Crowdsourcing ideas

What if you could use a lensless, portable microscope to detect microbes in the air? This did not occur to the designers of the apparatus, which cost hundreds of thousands of pounds to develop but was lying unused in a storeroom at Oxford University. But it did occur to James Dash, a 15-year-old pupil at John Hampden Grammar School in High Wycombe, Buckinghamshire. His winning proposal was one of 51 entries in a competition run by Marblar, a website for crowdsourcing ideas.

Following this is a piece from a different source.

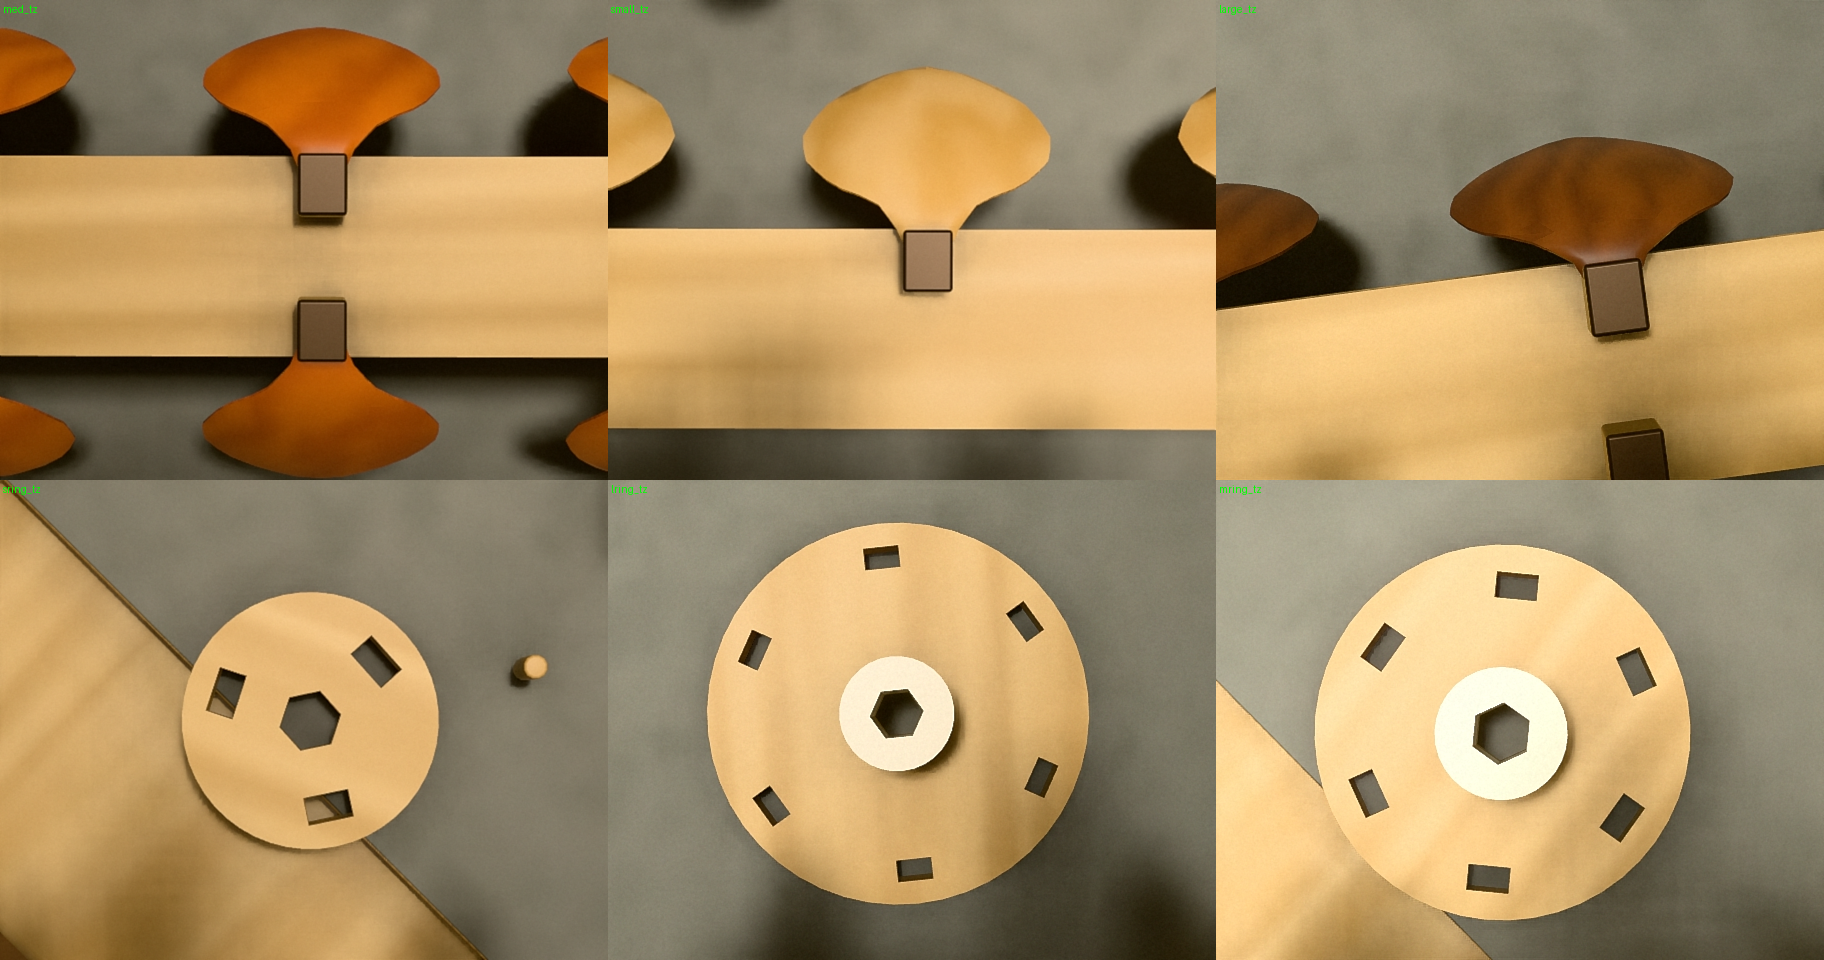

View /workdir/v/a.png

CyMap, researchers’ name for the device, is one of countless clever gizmos and techniques mothballed as solutions in search of a problem. An estimated 95% of all technologies coming out of universities never make it to the real world. Marblar, which was launched in September by a bunch of PhD students in Britain, aims to harness the collective imagination to prevent such waste. Other ongoing competitions invite people to come up with uses for a new kind of foam, a probe inspired by a wasp sting or paint-guns to squirt layers of paint just few molecules across.

The original inventors pay a small fee to post a challenge on Marblar’s website, using videos and slideshows to explain in plain English how their technology works. Geeks of all ages then submit their ideas about what it might be used for. Other users rate these before the inventors themselves pick the winner, who typically receives a cash prize of about £500 ($800). In future, says Daniel Perez, one of Marblar’s co-founders, winners may be invited to partner with the inventors and gain a stake in the commercialisation of their joint intellectual effort.

Marblar will not eliminate all waste. Many inventions have straightforward uses, says Lita Nelsen, director of the (rather busy) technology-licensing office of the Massachusetts Institute of Technology, all they need is better marketing. This is something technology transfer officers, often business-minded boffins who are able both to identify prospective licensees and explain the research to a non-scientist, may be better placed to do.

But Marblar is definitely onto something. IP group, a British venture-capital firm that invests in innovations spun out of universities, has ploughed about $600,000 into the start-up. It is already considering creating a company to commercialise a technology to glue strands of DNA without using an enzyme. In another challenge, a PhD student from Cambridge noticed that this is just the sort of thing he needed in his work on novel methods for drug delivery.